When I experience pain, fear, and wounds, and rest with it, perhaps ask myself simple questions about it, and find love for it, something happens. I find more peace with it. I befriend it. I see it’s coming from worried love. I see it’s coming from an attempt to protect the (imagined) self.

And something else happens. When others act and speak from their own passion, fear, and wounds, it’s easier to recognize it as worried love, and deep caring.

To the extent I am familiar with the first, the second may happen as a side effect.

Identification = worried love

Why is there suffering?

That’s an old questions for us humans. (I realize that the real question, the one behind this one, is what can we do about it? That’s a topic for other posts.)

One answer is perhaps equally old: Suffering comes from beliefs. Identification with certain thoughts. Velcro. Mistaken identity.

These point to the same thing: Mind takes certain thoughts, certain images and thoughts, as real and true.

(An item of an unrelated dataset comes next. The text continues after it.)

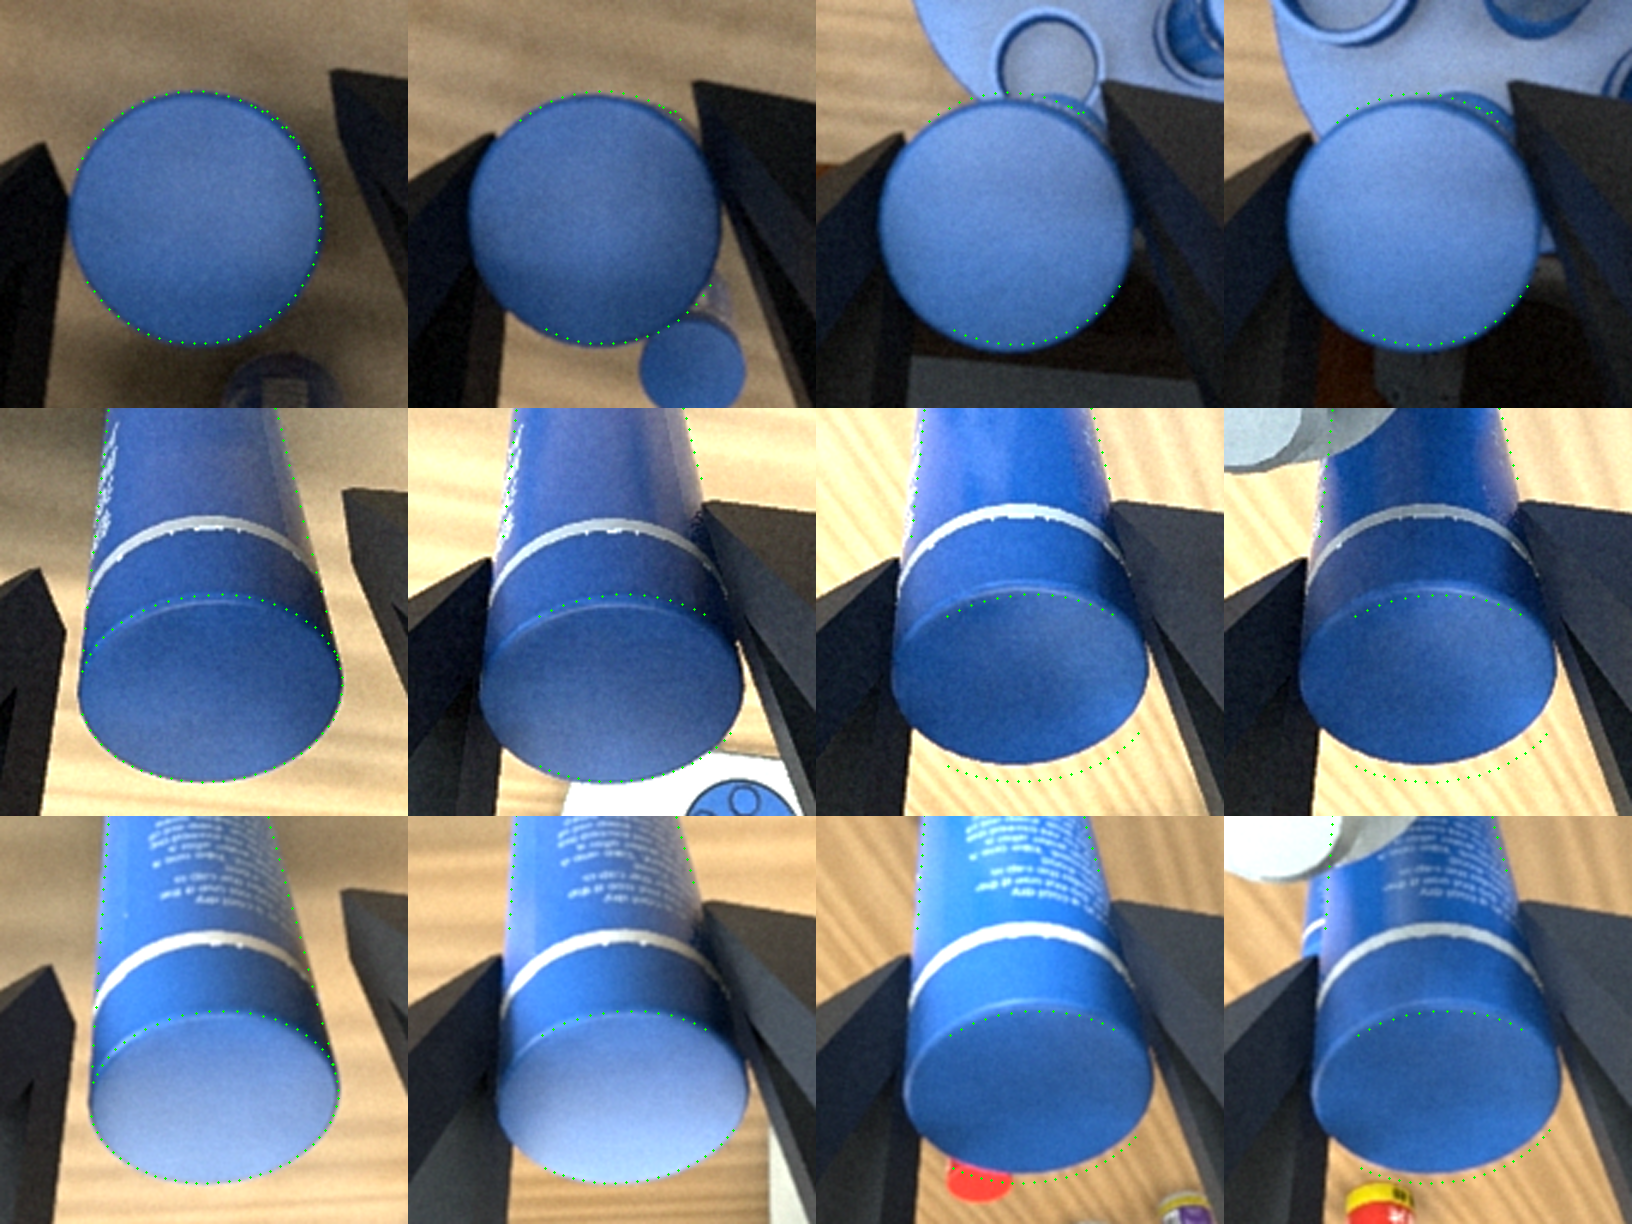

It identifies with these thoughts. It takes their viewpoint. It sees the world from their perspective, and holds onto it as true. And it does that through associating these images and words with certain sensations (often different depending on the thought), and these sensations seem – to the mind – to lend solidity and reality to the thoughts.

Why does the mind do this?

It may be because we observe those around us doing it, as kids and later as adults. It seems to be what people do here. So we do it too. And we pass it on.

It may have an evolutionary function. Perhaps the stress created an extra urgency that somehow has offered a survival advantage for our ancestors. An advantage that outweighed the drawbacks of stress, struggle, and conflict.

It may also be a quirk of evolution. We evolved that way, to be inclined to identify with thoughts rather than recognizing them as thoughts, through a coincidence. Perhaps it could have gone a different direction. (I am not so sure about that, but it’s possible.)

It may also be that since thoughts – abstract representations using words and images – is a relatively new phenomenon in our evolution, we still haven’t quite figured out how to relate to it well. We are still novices when it comes to using this tool called thought. So we stumble. It’s still messy. And perhaps sometime in the future, we as a species will relate to it with more clarity.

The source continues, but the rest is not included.